Despite considerable air pollution prevention and control measures that have been put into practice in recent years, outdoor air pollution remains one of the most important risk factors for health outcomes. To identify the potential research gaps, we conducted a scoping review focused on health outcomes affected by outdoor air pollution across the broad research area. Of the 5759 potentially relevant studies, 799 were included in the final analysis. The included studies showed an increasing publication trend from 1992 to 2008, and most of the studies were conducted in Asia, Europe, and North America.
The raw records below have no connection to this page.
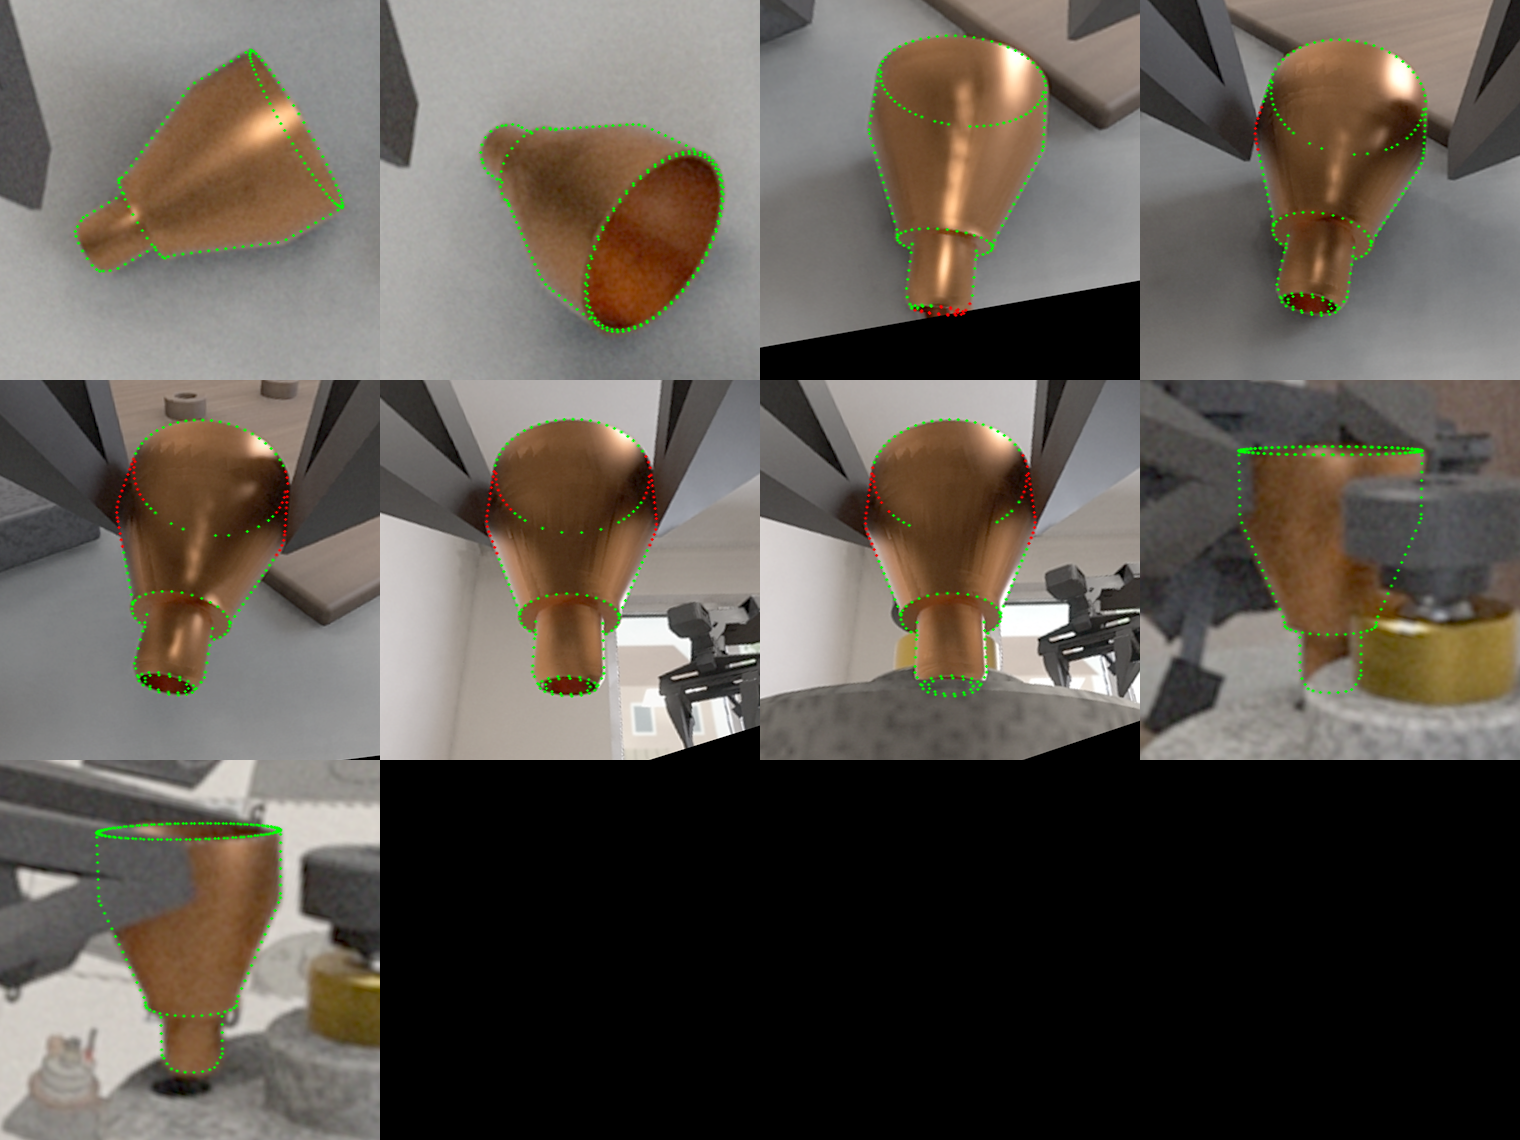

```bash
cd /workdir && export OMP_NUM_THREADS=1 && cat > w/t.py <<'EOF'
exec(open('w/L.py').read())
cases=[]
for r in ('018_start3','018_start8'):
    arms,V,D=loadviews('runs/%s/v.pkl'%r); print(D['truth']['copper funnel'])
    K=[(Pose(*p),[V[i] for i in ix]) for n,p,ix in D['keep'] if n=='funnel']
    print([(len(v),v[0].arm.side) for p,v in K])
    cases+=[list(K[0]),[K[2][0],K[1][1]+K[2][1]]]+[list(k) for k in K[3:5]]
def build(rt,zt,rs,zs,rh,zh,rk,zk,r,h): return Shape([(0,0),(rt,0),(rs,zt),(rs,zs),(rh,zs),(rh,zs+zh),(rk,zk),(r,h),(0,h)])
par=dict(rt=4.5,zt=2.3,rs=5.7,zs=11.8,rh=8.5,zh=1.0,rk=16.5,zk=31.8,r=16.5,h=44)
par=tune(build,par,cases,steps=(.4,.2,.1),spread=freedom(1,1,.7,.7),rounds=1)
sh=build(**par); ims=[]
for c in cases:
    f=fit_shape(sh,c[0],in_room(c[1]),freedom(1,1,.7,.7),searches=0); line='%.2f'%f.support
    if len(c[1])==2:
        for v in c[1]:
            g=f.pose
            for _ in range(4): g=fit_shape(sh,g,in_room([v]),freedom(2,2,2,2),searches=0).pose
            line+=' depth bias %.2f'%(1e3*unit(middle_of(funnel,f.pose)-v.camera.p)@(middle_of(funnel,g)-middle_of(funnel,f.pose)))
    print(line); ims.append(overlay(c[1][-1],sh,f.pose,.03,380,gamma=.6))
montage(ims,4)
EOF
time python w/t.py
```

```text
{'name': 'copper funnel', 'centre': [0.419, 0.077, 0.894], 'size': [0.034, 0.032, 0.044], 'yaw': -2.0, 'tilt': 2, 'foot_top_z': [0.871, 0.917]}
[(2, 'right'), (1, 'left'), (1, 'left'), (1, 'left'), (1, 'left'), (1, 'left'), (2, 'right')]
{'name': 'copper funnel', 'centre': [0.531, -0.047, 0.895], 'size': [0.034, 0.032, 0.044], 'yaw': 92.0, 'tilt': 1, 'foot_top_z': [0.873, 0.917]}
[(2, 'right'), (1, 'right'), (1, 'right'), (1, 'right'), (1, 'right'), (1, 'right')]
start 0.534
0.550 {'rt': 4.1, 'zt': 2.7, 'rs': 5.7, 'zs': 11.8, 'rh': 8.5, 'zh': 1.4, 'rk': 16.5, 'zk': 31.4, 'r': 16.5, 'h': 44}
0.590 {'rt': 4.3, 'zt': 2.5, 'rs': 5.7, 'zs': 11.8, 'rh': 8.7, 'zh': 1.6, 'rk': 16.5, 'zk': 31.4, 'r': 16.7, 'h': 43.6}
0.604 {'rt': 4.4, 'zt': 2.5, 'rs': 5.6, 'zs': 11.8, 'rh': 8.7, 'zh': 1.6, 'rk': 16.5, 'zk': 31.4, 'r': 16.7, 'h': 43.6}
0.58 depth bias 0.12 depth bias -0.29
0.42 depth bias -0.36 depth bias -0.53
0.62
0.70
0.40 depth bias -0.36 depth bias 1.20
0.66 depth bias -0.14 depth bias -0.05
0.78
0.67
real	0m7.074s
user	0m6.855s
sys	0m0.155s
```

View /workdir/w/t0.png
Among the eight categorized health outcomes, asthma (category: respiratory diseases) and mortality (category: health records) were the most common ones. Adverse health outcomes involving respiratory diseases among children accounted for the largest group. Out of the total included studies, 95.2% reported at least one statistically positive result, and only 0.4% showed ambiguous results. Based on our study, we suggest that the time frame of the included studies, their disease definitions, and the measurement of personal exposure to outdoor air pollution should be taken into consideration in any future research. The main limitation of this study is its potential language bias, since only English publications were included. In conclusion, this scoping review provides researchers and policy decision makers with evidence taken from multiple disciplines to show the increasing prevalence of outdoor air pollution and its adverse effects on health outcomes.